At about 6 pm, the door opened suddenly and a young Ukrainian entered together with the building's gentile superintendent. The youth carried a red whip with the insignia of the Symon Petliura bands and ordered Halberstam to accompany him. His youngest son, Moshe Aaron, pleaded to come along to help his father, and was eventually allowed too. They were joined on the street corner by other distinguished prisoners from other areas in the city. Soldiers stood guard to prevent escape. When the number of captives reached a hundred, the guards arranged them in a row, three abreast, and ordered them to march. Halberstam was too weak to keep up with the rapid pace and moved to the back. The guards beat him with their batons and demanded that he hurry up. An eyewitness writes that

he saw from his window how the Rebbe, dressed in his Sabbath clothing was attacked by the soldiers. The cruel Ukrainians beat him on his head with their rifle-butts and his yarmulke fell to the ground. From time to time the Rebbe bent over and stooped to pick it up, and they beat him even more.

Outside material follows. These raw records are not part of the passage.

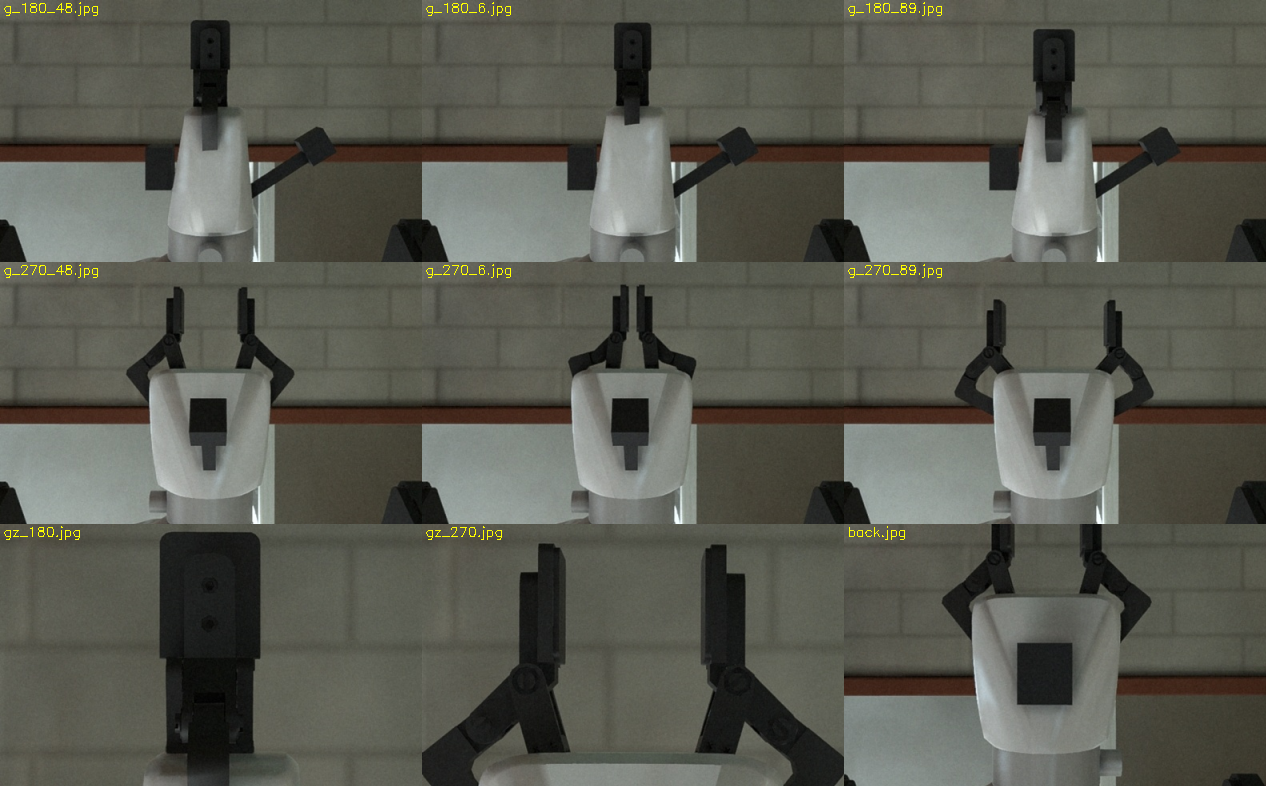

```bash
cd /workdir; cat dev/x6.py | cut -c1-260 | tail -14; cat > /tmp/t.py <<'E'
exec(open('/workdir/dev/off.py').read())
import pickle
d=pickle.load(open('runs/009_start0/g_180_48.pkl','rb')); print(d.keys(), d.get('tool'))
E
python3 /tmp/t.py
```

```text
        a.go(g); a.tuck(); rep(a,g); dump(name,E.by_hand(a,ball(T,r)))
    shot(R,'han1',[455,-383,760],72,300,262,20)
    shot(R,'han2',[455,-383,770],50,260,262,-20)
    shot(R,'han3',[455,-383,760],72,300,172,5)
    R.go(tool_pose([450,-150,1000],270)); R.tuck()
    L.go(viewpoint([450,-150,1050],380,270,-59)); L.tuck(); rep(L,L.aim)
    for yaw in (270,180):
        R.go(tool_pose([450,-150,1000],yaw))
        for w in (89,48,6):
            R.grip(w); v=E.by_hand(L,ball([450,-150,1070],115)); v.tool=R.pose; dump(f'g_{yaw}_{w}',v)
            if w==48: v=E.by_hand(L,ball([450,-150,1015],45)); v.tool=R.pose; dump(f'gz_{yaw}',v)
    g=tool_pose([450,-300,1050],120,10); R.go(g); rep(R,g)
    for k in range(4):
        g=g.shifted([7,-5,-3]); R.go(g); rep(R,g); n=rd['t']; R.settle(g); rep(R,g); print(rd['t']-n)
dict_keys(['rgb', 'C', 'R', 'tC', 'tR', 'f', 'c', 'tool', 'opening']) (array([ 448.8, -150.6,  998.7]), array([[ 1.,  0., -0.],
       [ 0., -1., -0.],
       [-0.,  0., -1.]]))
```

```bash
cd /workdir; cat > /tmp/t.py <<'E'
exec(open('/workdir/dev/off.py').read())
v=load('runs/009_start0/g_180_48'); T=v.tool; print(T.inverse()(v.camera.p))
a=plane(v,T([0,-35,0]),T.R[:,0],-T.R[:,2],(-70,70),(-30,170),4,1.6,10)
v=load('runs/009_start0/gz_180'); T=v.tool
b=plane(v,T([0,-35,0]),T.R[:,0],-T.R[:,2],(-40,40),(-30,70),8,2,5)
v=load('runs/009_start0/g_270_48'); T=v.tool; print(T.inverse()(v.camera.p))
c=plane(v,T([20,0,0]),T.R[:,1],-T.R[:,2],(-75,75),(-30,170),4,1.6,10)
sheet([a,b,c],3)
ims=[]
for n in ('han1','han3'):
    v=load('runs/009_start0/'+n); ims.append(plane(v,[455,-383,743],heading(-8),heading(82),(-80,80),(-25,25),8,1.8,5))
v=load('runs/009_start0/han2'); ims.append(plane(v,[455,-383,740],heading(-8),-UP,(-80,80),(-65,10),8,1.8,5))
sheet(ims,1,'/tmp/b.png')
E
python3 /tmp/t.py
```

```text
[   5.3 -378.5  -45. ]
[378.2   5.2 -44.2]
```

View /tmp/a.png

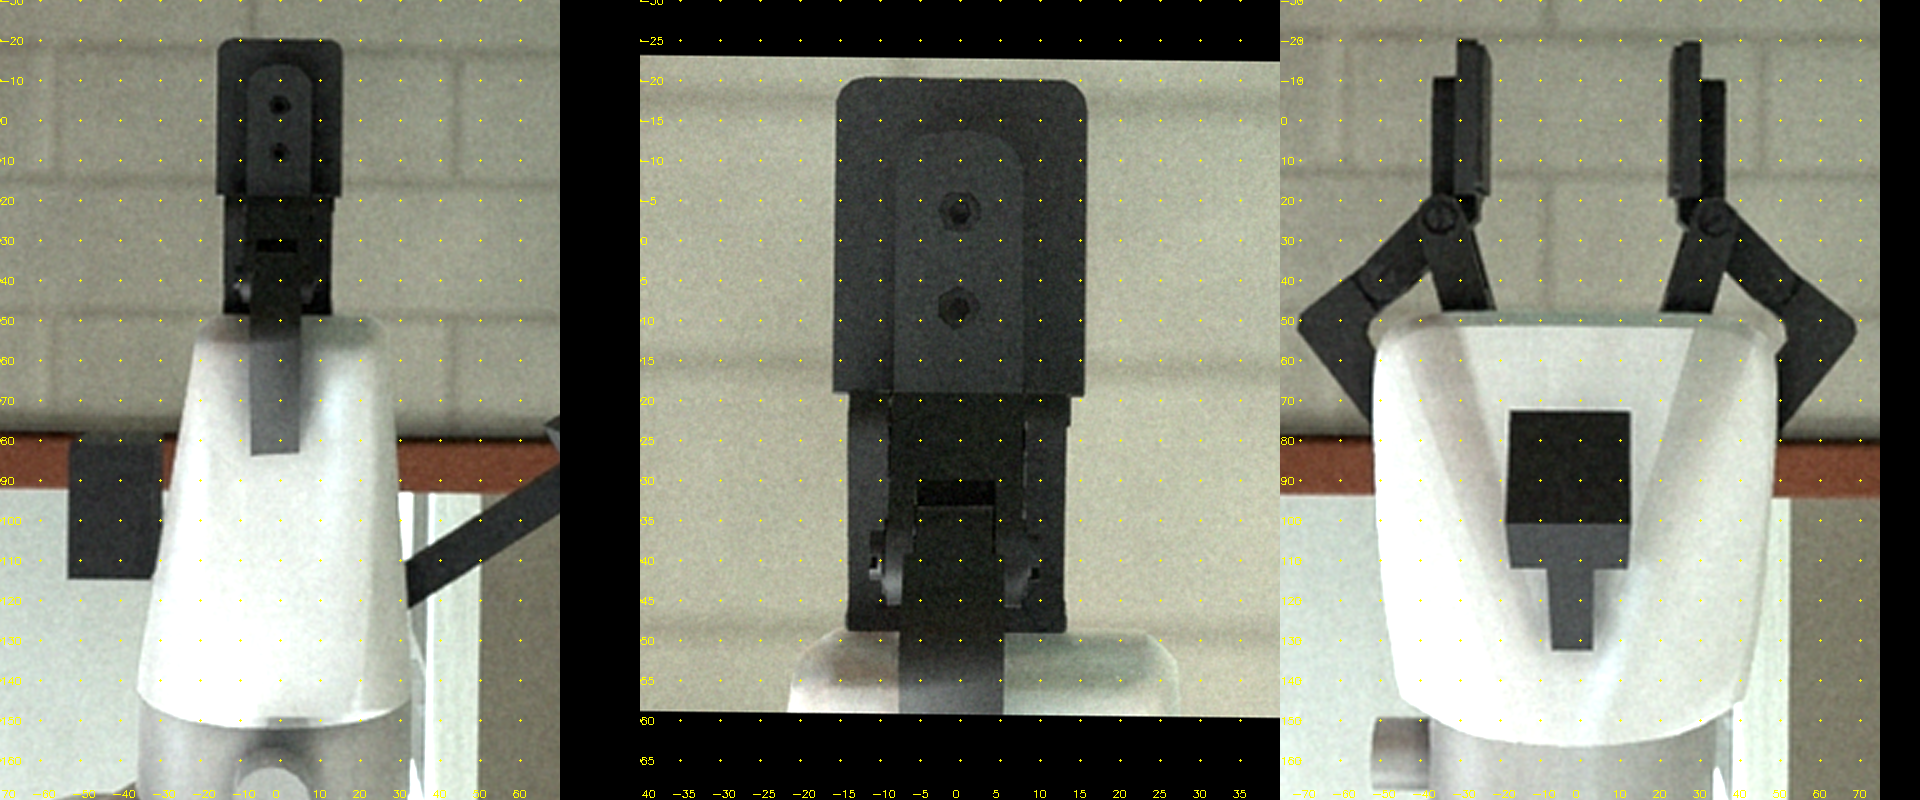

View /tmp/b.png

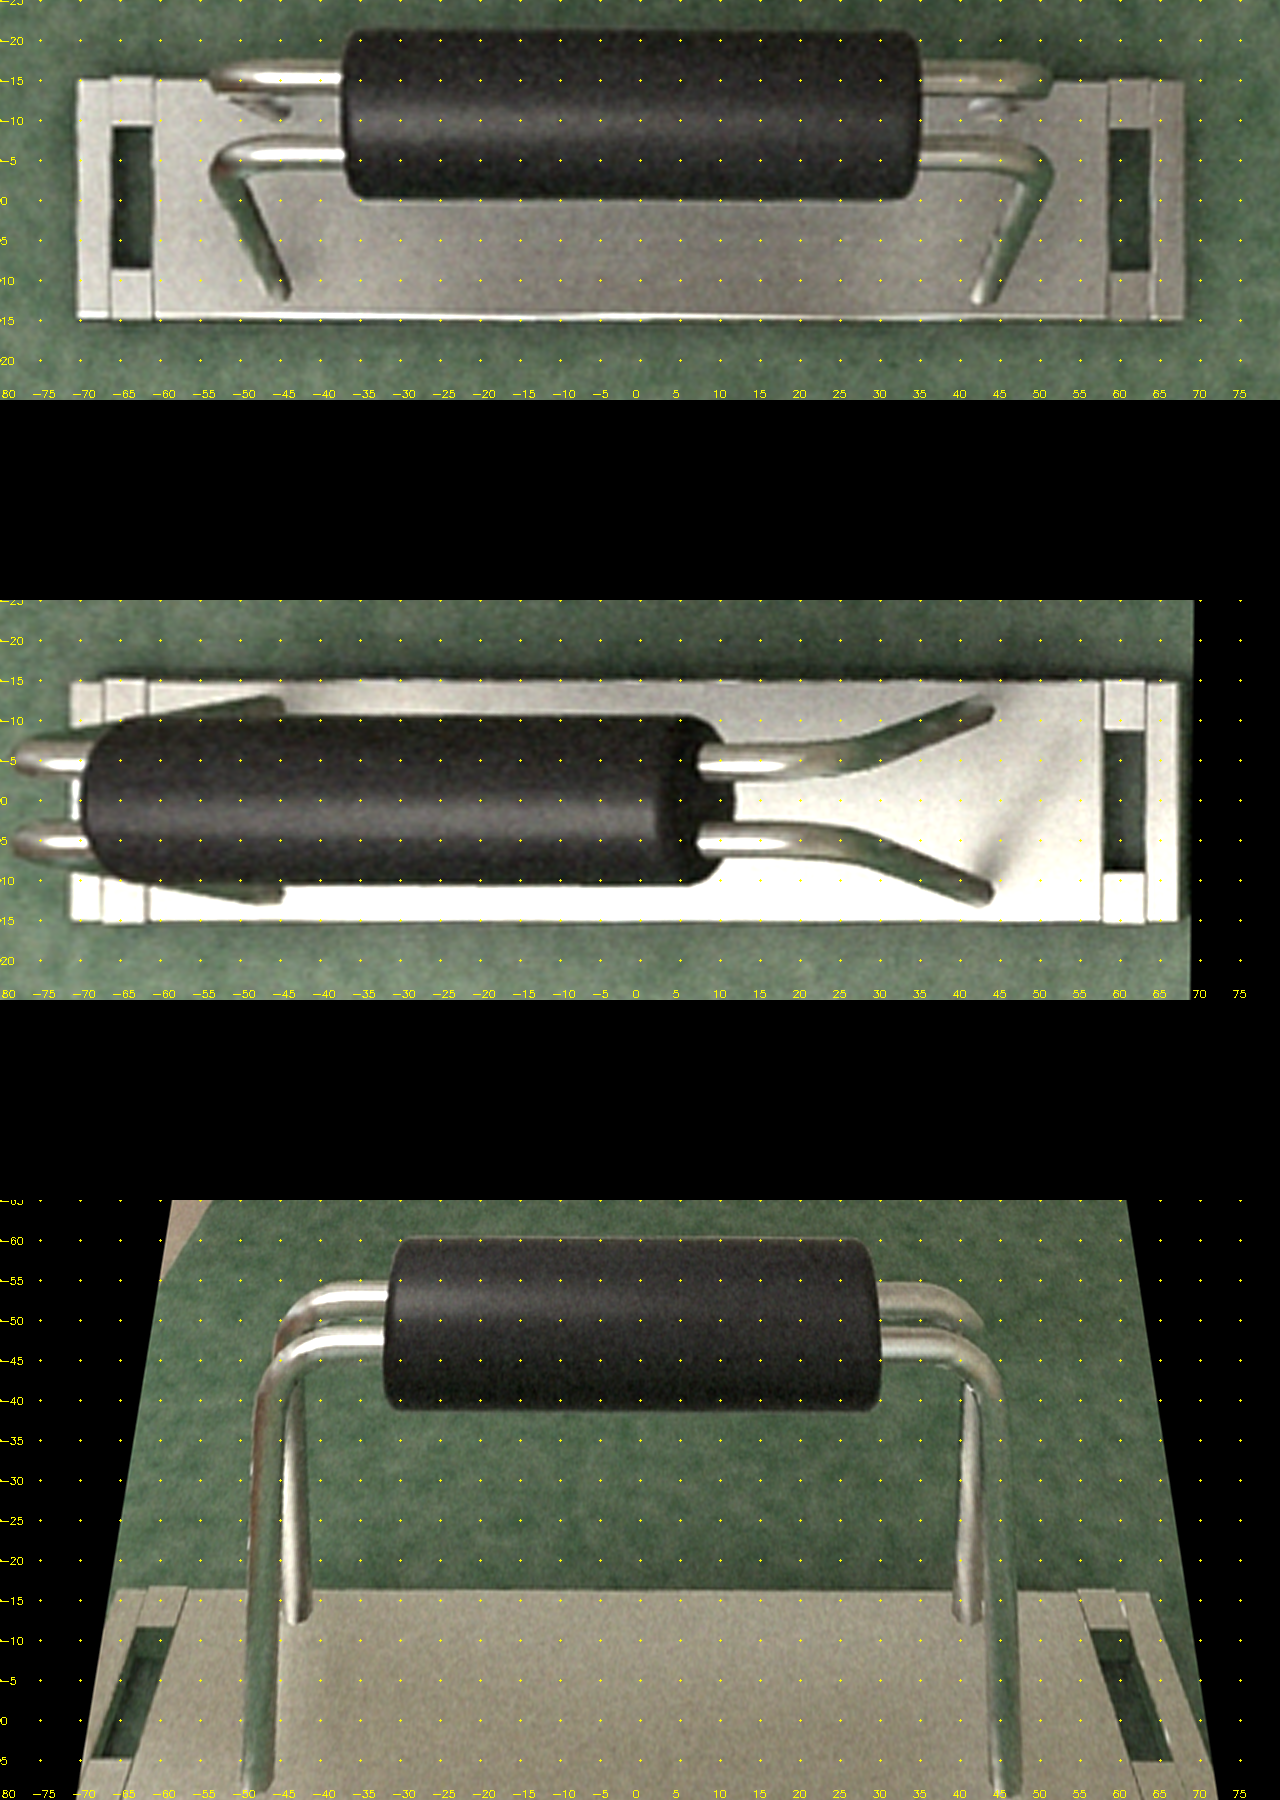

The next day there was another action, which resulted in the arrests of three of Halberstam's sons-in-law: Yecheskel Halberstam (son of Yeshayale Tchechoiver), Moshe Stempel, and Shlome Rubin. On Monday, July 28, the captives were shot in the Yanover forest behind the city, including Halberstam, his son, and twenty thousand other Jews.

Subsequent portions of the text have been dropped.